Sin duda la sociedad patriarcal fue hipócrita. Porque en el espacio público decía “A las mujeres no se les pega”, pero en el espacio privado ejercía la violencia. Una violencia de cobardes, vuelta invisible y que debe ser visibilizada; pero, ¿es este modelo de violencia el que encontramos en muchos de los casos actuales? Pareciera más bien haber una mutación, a partir de la cual la violencia ya no es silenciosa sino pública: un hombre corre a su mujer por la calle con un arma, otro la prende fuego en la puerta de su casa, y así podrían mencionarse diversos horrores.

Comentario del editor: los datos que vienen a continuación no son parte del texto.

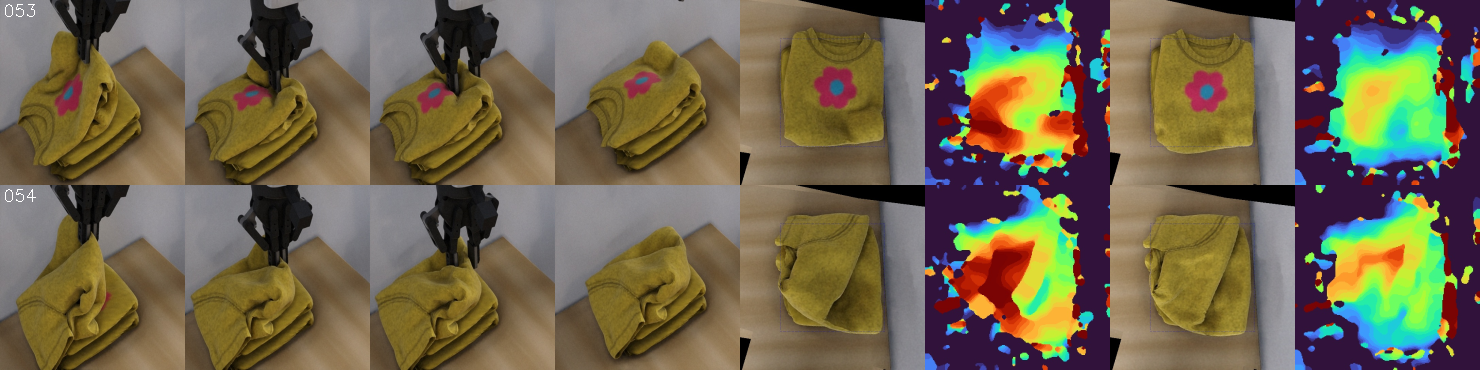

¿Qué coordenadas tiene la violencia en nuestros días? ¿No es un obstáculo seguir afirmando la hipótesis del Patriarcado en una sociedad cuya violencia parecería no reconocer directamente el estatuto de prójimo del otro? Frases del estilo: “A un hombre en el suelo no se le pega”, “Pegar por la espalda es de cagón”, ¿no parecen una antigüedad masculina? En los casos más recientes, ¿es un hombre el que pega o, más bien, deberíamos pensar en una “destitución” de lo masculino?

Quedan las preguntas abiertas.

*Psicoanalista. Docente UBA.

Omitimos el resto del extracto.